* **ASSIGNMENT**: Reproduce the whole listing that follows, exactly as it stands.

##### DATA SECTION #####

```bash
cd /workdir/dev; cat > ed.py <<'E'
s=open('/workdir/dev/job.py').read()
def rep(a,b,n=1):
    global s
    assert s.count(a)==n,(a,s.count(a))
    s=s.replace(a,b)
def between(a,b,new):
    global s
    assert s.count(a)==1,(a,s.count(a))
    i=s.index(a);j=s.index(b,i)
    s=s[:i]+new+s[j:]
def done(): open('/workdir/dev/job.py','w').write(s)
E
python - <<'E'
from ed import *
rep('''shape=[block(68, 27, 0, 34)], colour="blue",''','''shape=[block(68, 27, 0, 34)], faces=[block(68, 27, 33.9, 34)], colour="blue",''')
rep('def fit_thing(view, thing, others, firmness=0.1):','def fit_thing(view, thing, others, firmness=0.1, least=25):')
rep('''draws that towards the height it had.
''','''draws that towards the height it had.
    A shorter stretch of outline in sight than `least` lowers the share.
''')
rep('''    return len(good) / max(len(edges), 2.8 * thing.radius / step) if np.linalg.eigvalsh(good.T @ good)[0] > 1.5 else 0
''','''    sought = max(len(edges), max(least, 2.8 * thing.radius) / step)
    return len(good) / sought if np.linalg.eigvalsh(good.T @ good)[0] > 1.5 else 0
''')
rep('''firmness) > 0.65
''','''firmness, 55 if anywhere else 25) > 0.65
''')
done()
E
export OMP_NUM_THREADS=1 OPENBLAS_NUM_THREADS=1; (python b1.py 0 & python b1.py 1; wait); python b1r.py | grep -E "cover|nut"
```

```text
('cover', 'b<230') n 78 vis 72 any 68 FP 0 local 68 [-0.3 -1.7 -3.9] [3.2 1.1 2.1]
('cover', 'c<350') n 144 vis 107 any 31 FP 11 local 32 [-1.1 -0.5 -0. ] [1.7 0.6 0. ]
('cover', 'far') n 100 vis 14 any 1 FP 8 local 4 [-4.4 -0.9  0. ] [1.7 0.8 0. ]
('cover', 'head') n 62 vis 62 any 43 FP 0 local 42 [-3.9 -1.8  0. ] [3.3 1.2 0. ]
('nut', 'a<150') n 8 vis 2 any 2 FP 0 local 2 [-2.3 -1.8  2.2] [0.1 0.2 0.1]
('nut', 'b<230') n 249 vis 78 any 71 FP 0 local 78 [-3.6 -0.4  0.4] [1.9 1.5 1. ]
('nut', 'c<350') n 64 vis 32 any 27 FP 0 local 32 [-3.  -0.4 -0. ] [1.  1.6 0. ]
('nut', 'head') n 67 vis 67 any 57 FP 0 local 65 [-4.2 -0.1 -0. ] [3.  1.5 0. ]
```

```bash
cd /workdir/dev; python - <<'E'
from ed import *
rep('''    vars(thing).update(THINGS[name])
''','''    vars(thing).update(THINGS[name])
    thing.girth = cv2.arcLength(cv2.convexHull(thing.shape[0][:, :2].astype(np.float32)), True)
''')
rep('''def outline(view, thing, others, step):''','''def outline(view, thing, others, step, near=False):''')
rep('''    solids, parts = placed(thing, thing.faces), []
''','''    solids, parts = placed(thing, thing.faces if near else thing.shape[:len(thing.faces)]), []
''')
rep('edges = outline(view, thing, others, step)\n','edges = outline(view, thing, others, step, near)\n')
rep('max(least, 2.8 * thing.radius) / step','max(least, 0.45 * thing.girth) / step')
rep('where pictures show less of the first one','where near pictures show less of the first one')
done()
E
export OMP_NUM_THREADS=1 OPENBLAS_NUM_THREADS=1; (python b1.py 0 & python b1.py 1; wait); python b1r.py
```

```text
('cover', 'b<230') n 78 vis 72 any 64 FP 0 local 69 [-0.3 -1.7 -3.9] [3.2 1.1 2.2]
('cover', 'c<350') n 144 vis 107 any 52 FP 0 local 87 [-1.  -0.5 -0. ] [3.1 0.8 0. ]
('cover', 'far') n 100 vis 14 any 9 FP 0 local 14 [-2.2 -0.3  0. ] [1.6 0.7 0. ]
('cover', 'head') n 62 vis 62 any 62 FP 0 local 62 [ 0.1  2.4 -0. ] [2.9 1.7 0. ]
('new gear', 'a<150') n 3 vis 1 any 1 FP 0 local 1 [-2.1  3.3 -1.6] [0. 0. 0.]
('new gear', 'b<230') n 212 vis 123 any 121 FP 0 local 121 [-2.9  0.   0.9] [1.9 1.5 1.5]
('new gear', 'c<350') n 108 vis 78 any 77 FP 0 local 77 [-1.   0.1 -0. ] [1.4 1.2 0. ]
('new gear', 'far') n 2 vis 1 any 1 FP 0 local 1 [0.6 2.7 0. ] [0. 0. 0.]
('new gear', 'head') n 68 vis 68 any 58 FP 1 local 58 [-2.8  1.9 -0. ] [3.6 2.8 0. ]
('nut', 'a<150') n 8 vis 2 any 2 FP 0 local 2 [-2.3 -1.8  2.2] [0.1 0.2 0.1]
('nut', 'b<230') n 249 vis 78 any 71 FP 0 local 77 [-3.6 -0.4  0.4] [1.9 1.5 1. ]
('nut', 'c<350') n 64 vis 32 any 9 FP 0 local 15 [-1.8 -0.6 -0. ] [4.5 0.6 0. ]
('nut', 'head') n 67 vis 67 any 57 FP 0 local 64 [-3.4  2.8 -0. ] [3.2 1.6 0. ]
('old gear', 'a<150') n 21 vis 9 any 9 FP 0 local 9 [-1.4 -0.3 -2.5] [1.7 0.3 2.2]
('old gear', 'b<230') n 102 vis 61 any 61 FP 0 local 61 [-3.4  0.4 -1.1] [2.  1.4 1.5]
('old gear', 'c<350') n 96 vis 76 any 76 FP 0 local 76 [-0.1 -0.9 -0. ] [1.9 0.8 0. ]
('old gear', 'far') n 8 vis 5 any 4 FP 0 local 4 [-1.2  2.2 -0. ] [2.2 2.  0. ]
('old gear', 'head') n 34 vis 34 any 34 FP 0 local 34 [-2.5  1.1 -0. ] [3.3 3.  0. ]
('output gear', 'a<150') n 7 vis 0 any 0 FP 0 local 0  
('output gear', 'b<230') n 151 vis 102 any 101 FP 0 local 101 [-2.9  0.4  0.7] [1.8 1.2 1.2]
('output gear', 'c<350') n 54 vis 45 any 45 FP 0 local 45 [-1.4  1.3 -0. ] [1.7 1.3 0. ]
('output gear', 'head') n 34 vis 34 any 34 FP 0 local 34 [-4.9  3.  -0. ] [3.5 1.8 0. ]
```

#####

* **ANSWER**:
```bash
cd /workdir/dev; cat > ed.py <<'E'
s=open('/workdir/dev/job.py').read()
def rep(a,b,n=1):
    global s
    assert s.count(a)==n,(a,s.count(a))
    s=s.replace(a,b)
def between(a,b,new):
    global s
    assert s.count(a)==1,(a,s.count(a))
    i=s.index(a);j=s.index(b,i)
    s=s[:i]+new+s[j:]
def done(): open('/workdir/dev/job.py','w').write(s)
E
python - <<'E'
from ed import *
rep('''shape=[block(68, 27, 0, 34)], colour="blue",''','''shape=[block(68, 27, 0, 34)], faces=[block(68, 27, 33.9, 34)], colour="blue",''')
rep('def fit_thing(view, thing, others, firmness=0.1):','def fit_thing(view, thing, others, firmness=0.1, least=25):')
rep('''draws that towards the height it had.
''','''draws that towards the height it had.
    A shorter stretch of outline in sight than `least` lowers the share.
''')
rep('''    return len(good) / max(len(edges), 2.8 * thing.radius / step) if np.linalg.eigvalsh(good.T @ good)[0] > 1.5 else 0
''','''    sought = max(len(edges), max(least, 2.8 * thing.radius) / step)
    return len(good) / sought if np.linalg.eigvalsh(good.T @ good)[0] > 1.5 else 0
''')
rep('''firmness) > 0.65
''','''firmness, 55 if anywhere else 25) > 0.65
''')
done()
E
export OMP_NUM_THREADS=1 OPENBLAS_NUM_THREADS=1; (python b1.py 0 & python b1.py 1; wait); python b1r.py | grep -E "cover|nut"
```

```text
('cover', 'b<230') n 78 vis 72 any 68 FP 0 local 68 [-0.3 -1.7 -3.9] [3.2 1.1 2.1]
('cover', 'c<350') n 144 vis 107 any 31 FP 11 local 32 [-1.1 -0.5 -0. ] [1.7 0.6 0. ]
('cover', 'far') n 100 vis 14 any 1 FP 8 local 4 [-4.4 -0.9  0. ] [1.7 0.8 0. ]
('cover', 'head') n 62 vis 62 any 43 FP 0 local 42 [-3.9 -1.8  0. ] [3.3 1.2 0. ]
('nut', 'a<150') n 8 vis 2 any 2 FP 0 local 2 [-2.3 -1.8  2.2] [0.1 0.2 0.1]
('nut', 'b<230') n 249 vis 78 any 71 FP 0 local 78 [-3.6 -0.4  0.4] [1.9 1.5 1. ]
('nut', 'c<350') n 64 vis 32 any 27 FP 0 local 32 [-3.  -0.4 -0. ] [1.  1.6 0. ]
('nut', 'head') n 67 vis 67 any 57 FP 0 local 65 [-4.2 -0.1 -0. ] [3.  1.5 0. ]
```

```bash
cd /workdir/dev; python - <<'E'
from ed import *
rep('''    vars(thing).update(THINGS[name])
''','''    vars(thing).update(THINGS[name])
    thing.girth = cv2.arcLength(cv2.convexHull(thing.shape[0][:, :2].astype(np.float32)), True)
''')
rep('''def outline(view, thing, others, step):''','''def outline(view, thing, others, step, near=False):''')
rep('''    solids, parts = placed(thing, thing.faces), []
''','''    solids, parts = placed(thing, thing.faces if near else thing.shape[:len(thing.faces)]), []
''')
rep('edges = outline(view, thing, others, step)\n','edges = outline(view, thing, others, step, near)\n')
rep('max(least, 2.8 * thing.radius) / step','max(least, 0.45 * thing.girth) / step')
rep('where pictures show less of the first one','where near pictures show less of the first one')
done()
E
export OMP_NUM_THREADS=1 OPENBLAS_NUM_THREADS=1; (python b1.py 0 & python b1.py 1; wait); python b1r.py
```

```text
('cover', 'b<230') n 78 vis 72 any 64 FP 0 local 69 [-0.3 -1.7 -3.9] [3.2 1.1 2.2]
('cover', 'c<350') n 144 vis 107 any 52 FP 0 local 87 [-1.  -0.5 -0. ] [3.1 0.8 0. ]
('cover', 'far') n 100 vis 14 any 9 FP 0 local 14 [-2.2 -0.3  0. ] [1.6 0.7 0. ]
('cover', 'head') n 62 vis 62 any 62 FP 0 local 62 [ 0.1  2.4 -0. ] [2.9 1.7 0. ]
('new gear', 'a<150') n 3 vis 1 any 1 FP 0 local 1 [-2.1  3.3 -1.6] [0. 0. 0.]
('new gear', 'b<230') n 212 vis 123 any 121 FP 0 local 121 [-2.9  0.   0.9] [1.9 1.5 1.5]
('new gear', 'c<350') n 108 vis 78 any 77 FP 0 local 77 [-1.   0.1 -0. ] [1.4 1.2 0. ]
('new gear', 'far') n 2 vis 1 any 1 FP 0 local 1 [0.6 2.7 0. ] [0. 0. 0.]
('new gear', 'head') n 68 vis 68 any 58 FP 1 local 58 [-2.8  1.9 -0. ] [3.6 2.8 0. ]
('nut', 'a<150') n 8 vis 2 any 2 FP 0 local 2 [-2.3 -1.8  2.2] [0.1 0.2 0.1]
('nut', 'b<230') n 249 vis 78 any 71 FP 0 local 77 [-3.6 -0.4  0.4] [1.9 1.5 1. ]
('nut', 'c<350') n 64 vis 32 any 9 FP 0 local 15 [-1.8 -0.6 -0. ] [4.5 0.6 0. ]
('nut', 'head') n 67 vis 67 any 57 FP 0 local 64 [-3.4  2.8 -0. ] [3.2 1.6 0. ]
('old gear', 'a<150') n 21 vis 9 any 9 FP 0 local 9 [-1.4 -0.3 -2.5] [1.7 0.3 2.2]
('old gear', 'b<230') n 102 vis 61 any 61 FP 0 local 61 [-3.4  0.4 -1.1] [2.  1.4 1.5]
('old gear', 'c<350') n 96 vis 76 any 76 FP 0 local 76 [-0.1 -0.9 -0. ] [1.9 0.8 0. ]
('old gear', 'far') n 8 vis 5 any 4 FP 0 local 4 [-1.2  2.2 -0. ] [2.2 2.  0. ]
('old gear', 'head') n 34 vis 34 any 34 FP 0 local 34 [-2.5  1.1 -0. ] [3.3 3.  0. ]
('output gear', 'a<150') n 7 vis 0 any 0 FP 0 local 0  
('output gear', 'b<230') n 151 vis 102 any 101 FP 0 local 101 [-2.9  0.4  0.7] [1.8 1.2 1.2]
('output gear', 'c<350') n 54 vis 45 any 45 FP 0 local 45 [-1.4  1.3 -0. ] [1.7 1.3 0. ]
('output gear', 'head') n 34 vis 34 any 34 FP 0 local 34 [-4.9  3.  -0. ] [3.5 1.8 0. ]
```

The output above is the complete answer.